The Hendersonville Film Society will show The Hound of the Baskervilles Sunday, Aug. 24, at 2 p.m. in the Smoky Mountain Theater at Lake Pointe Landing Retirement Community (behind Epic Cinemas), 333 Thompson St., Hendersonville.
Although not part of the official Conan Doyle canon, THE 7% SOLUTION and Nicol Williamson portray Holmes as one pretty addicted detective.
I don’t accept it as a Sherlock Holmes story, though.
And indeed it isn’t, but the review reads “Cushing is the only actor I’ve seen play him as an addict”. You didn’t specify “in the original stories”
I don’t even accept it as Holmes, though. I like Peter Cook better.
It is indeed a shame that further Fisher Holmes films never eventuated (aside from that odd Lee-starring German language thing). Cushing is absolutely magnetic in this, and even thought he did great work as Holmes in the BBC TV series a few years later, I think the team of him, Fisher and Morell was hard to top.
This and the Howard Hawks directed THE BIG SLEEP are the two films that I’m most disappointed didn’t generate franchises.
Well, The Big Sleep somewhat begat The Big Lebowski.
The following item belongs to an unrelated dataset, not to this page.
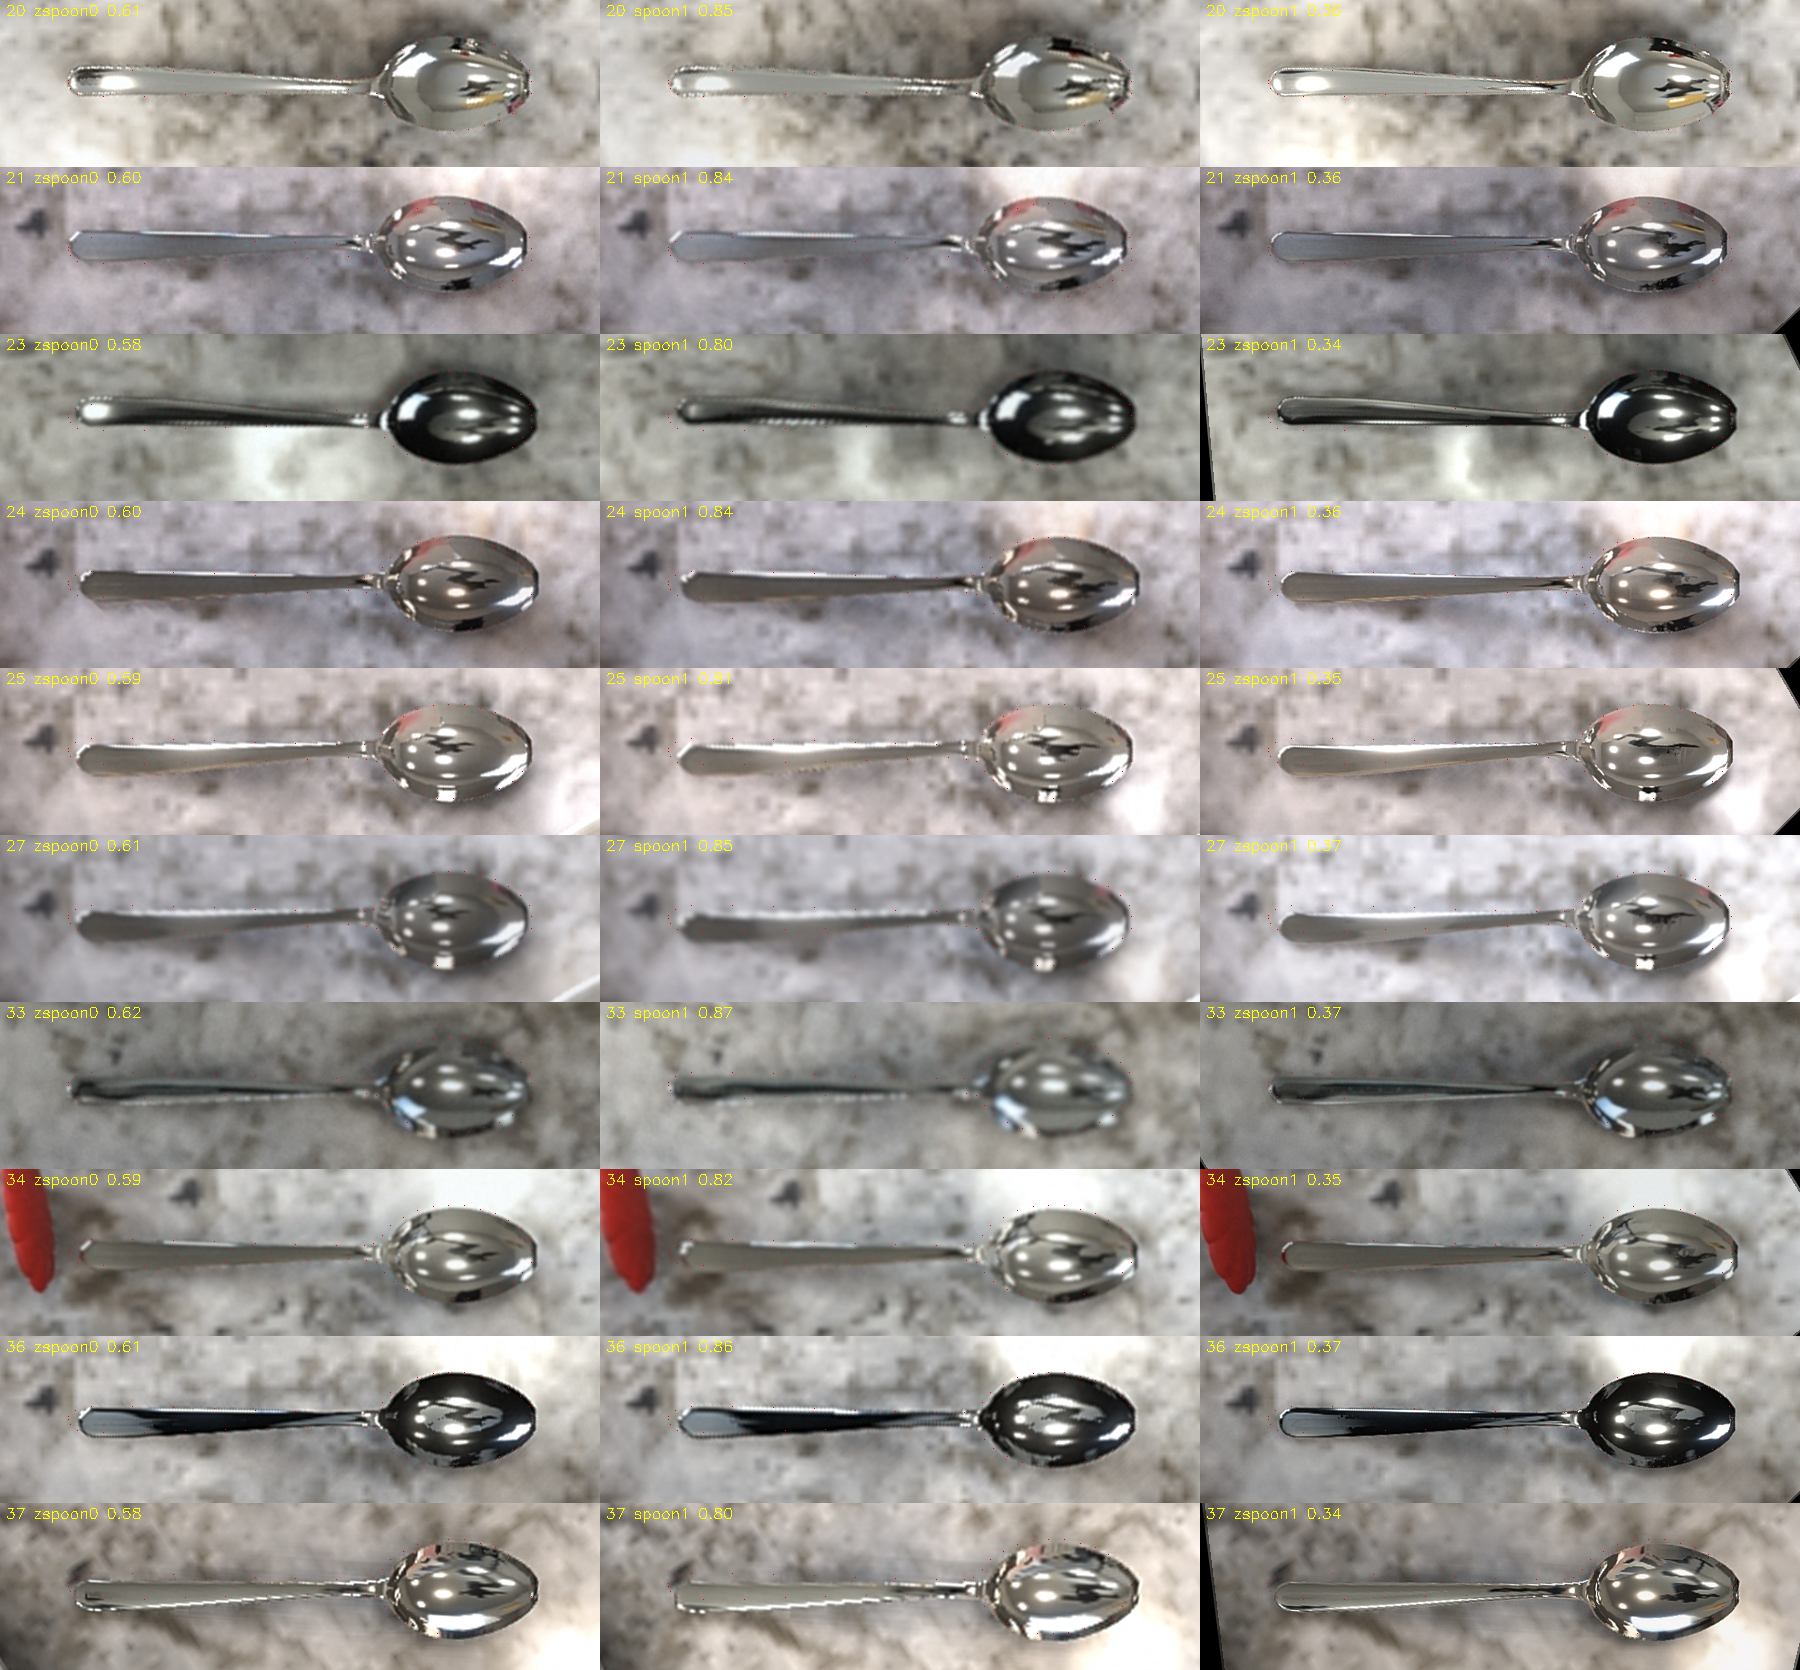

I try not to hold that against it.
Yeah, but I wanted a Bogart-starring FAREWELL MY LOVELY, THE HIGH WINDOW, THE LADY IN THE LAKE and (especially) THE LONG GOODBYE.
You are far keener on Chandler than I am. Or maybe Bogart.
The Cushing BBC Holmes series was mentioned; it is interesting to compare Cushing’s movie version of Holmes in this tale to the way he portrayed Holmes in the BBC adaptation of the same story. Cushing was a lot less animated and energetic (no cocaine?) a Holmes in the television version than he was in the film version. I agree that this is probably the best take of ‘Hound…’
Cushing would play Holmes one last time (when he was 71) in the 1984 TV movie MASKS OF DEATH with John Mills as Watson.